I decided to move forward with treating the epithelial ingrowth with Nd:YAG laser. Ayala et al³ recommended using an intensity of 0.6 mJ of the spots with the Nd:YAG laser. However, in 2015 researchers found that flap melting after Nd:YAG laser may have been caused by using too many spots in the same session.⁴ In this study, researchers did not delay the treatment as Ayala et al did. Considering these findings, I decreased my power to 0.3 mJ so that I could see the bubbles inside of the tissue. I applied 12 shots at 0.3 mJ, focusing on the interface. Seven days after Nd:YAG laser treatment was performed, the patient’s epithelial ingrowth reduced, and 14 days after Nd:YAG laser, OCT imaging showed only amorphous material. After 3 months, OCT imaging showed only a ghost image of the ingrowth.

CONCLUSION

Even if epithelial ingrowth after SMILE is highly unlikely due to the small incision, it can still occur in rare cases. However, risks can be reduced by minimizing manual manipulation as much as possible to avoid spreading epithelial cells underneath the cap and creating epithelial defects. Epithelial ingrowth can be further reduced by evaluating the patient’s history of recurrent corneal erosions, corneal basement membrane epithelial dystrophy, and type I diabetes. If, despite all precautions, a surgeon faces a case of epithelial ingrowth after SMILE, Nd:YAG laser may be an effective treatment and resolution.

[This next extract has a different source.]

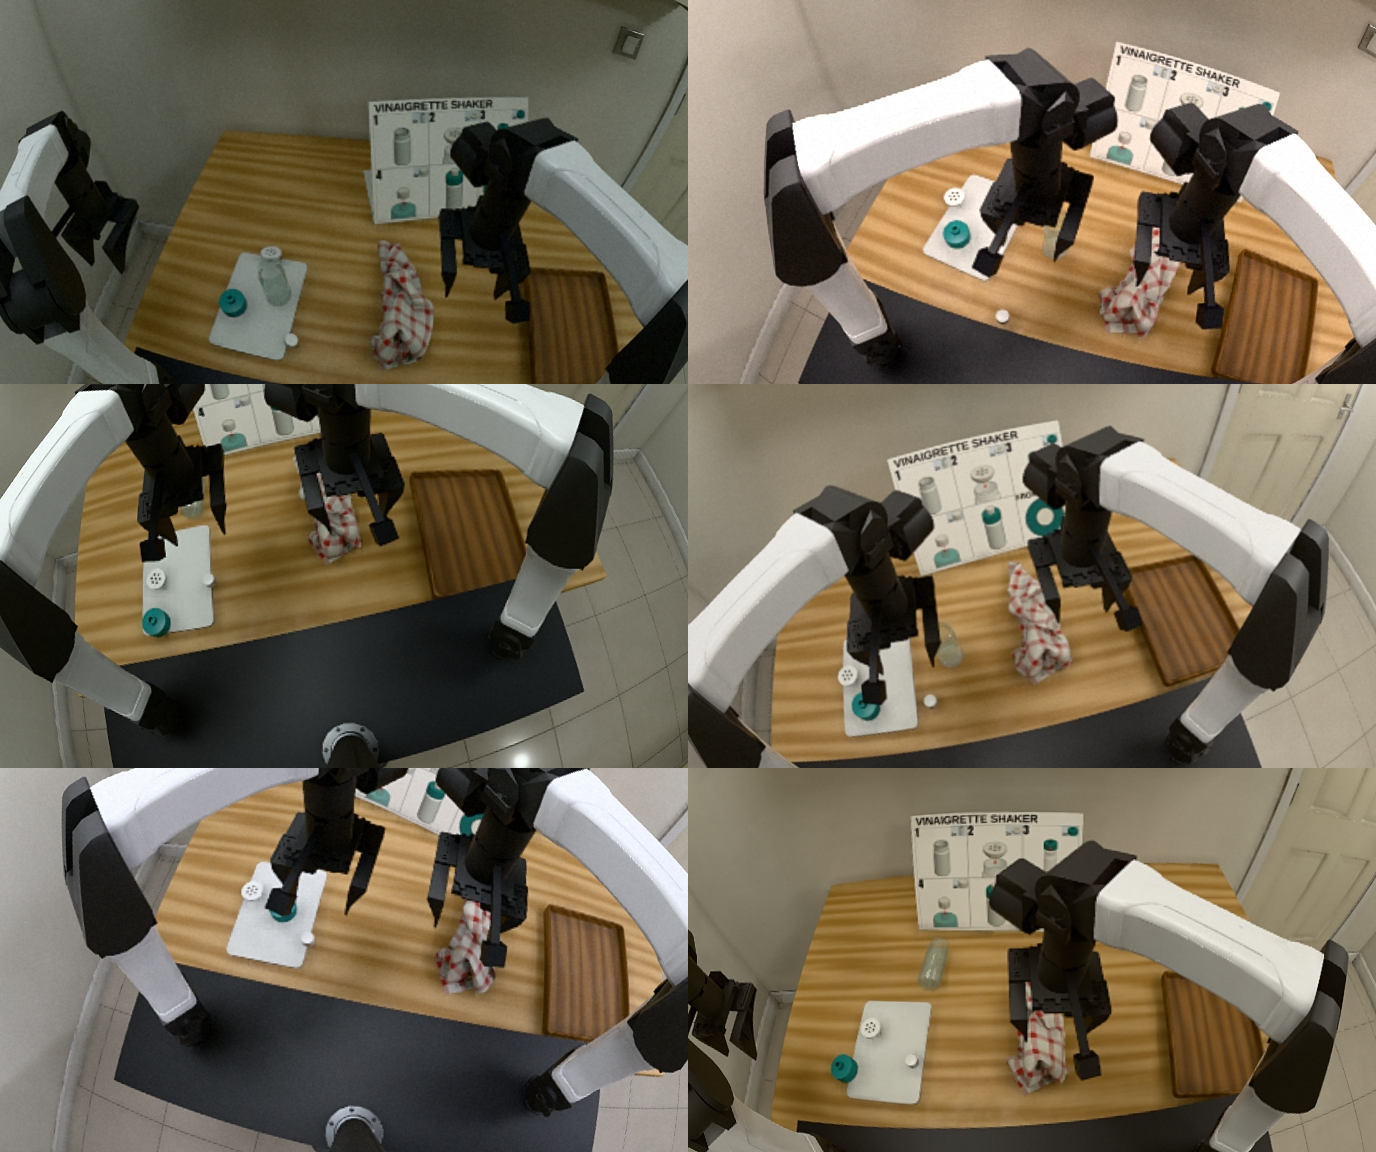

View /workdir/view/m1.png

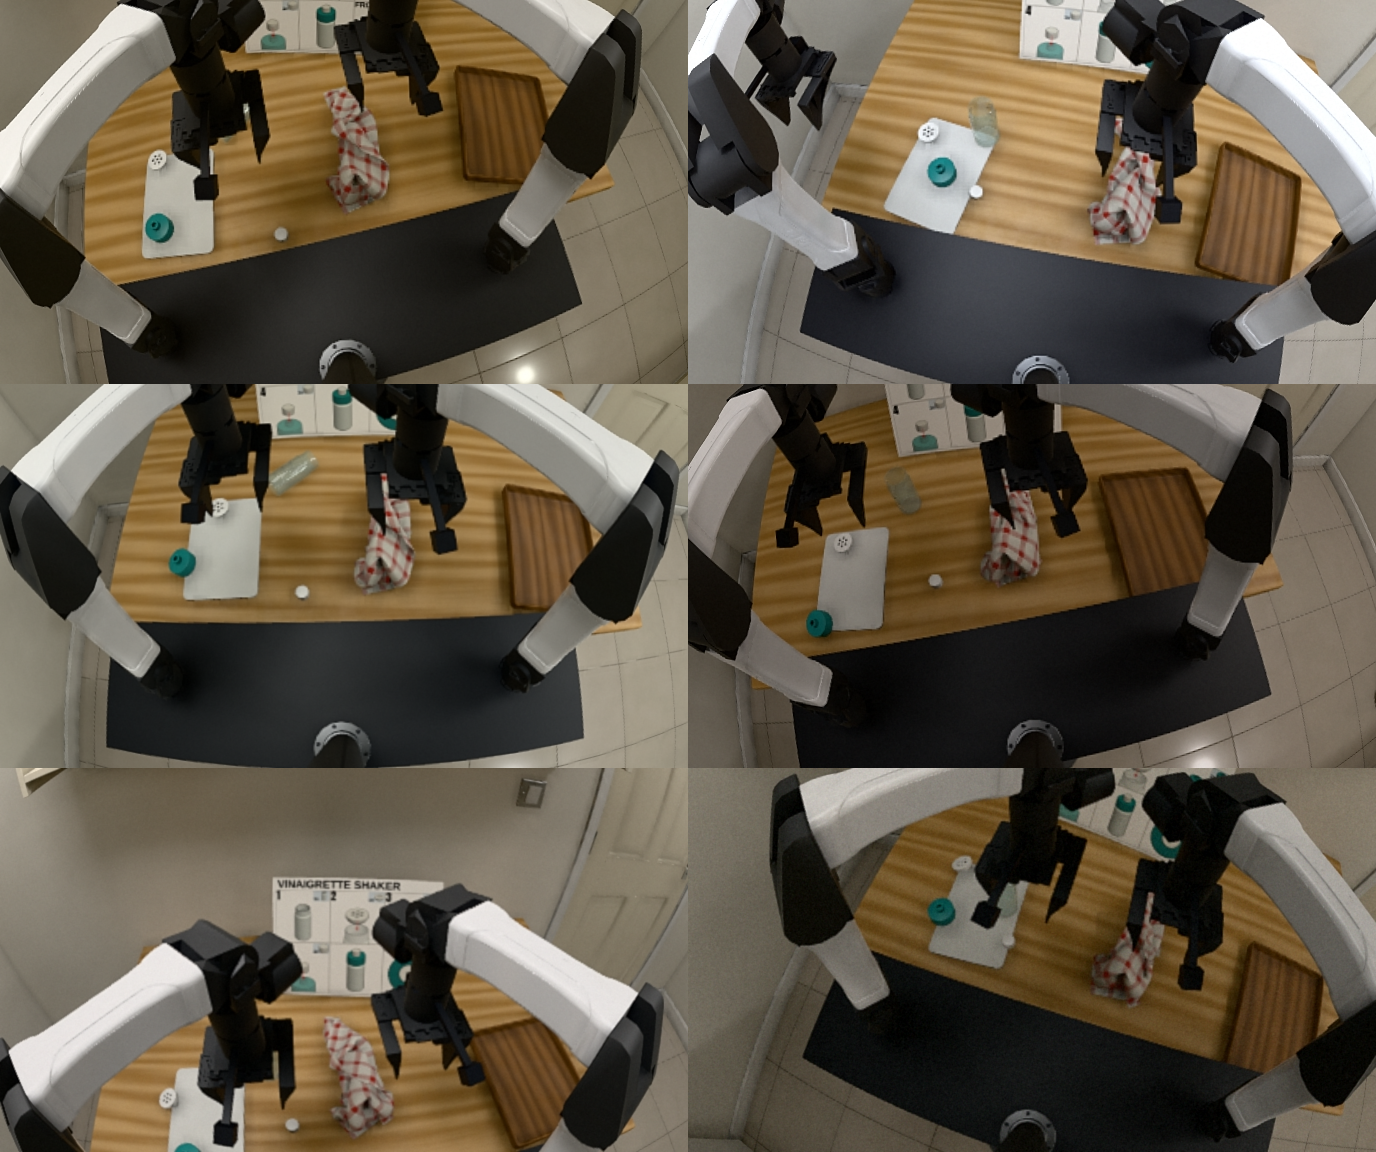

1. Kim JM, Goel M, Pathak A. Epithelial ingrowth - Nd:YAG laser approach. Clin Exp Ophthalmol. 2014 May-Jun;42(4):389-90.

2. Wang MY, Maloney RK. Epithelial ingrowth after laser in situ keratomileusis. Am J Ophthalmol. 2000 Jun;129(6):746-51.

3. Ayala MJ, Alió JL, Mulet ME, De La Hoz F. Treatment of laser in situ keratomileusis interface epithelial ingrowth with neodymium:yytrium-aluminum-garnet laser. Am J Ophthalmol. 2008 Apr;145(4):630-634. doi: 10.1016/j.ajo.2007.11.022. Epub 2008 Feb 1.

4. Kucukevcilioglu M, Hurmeric V. Localized flap melt after Nd-YAG laser treatment in recurrent post-LASIK epithelial ingrowth. Arq Bras Oftalmol. 2015. Jul-Aug;78(4):250-1.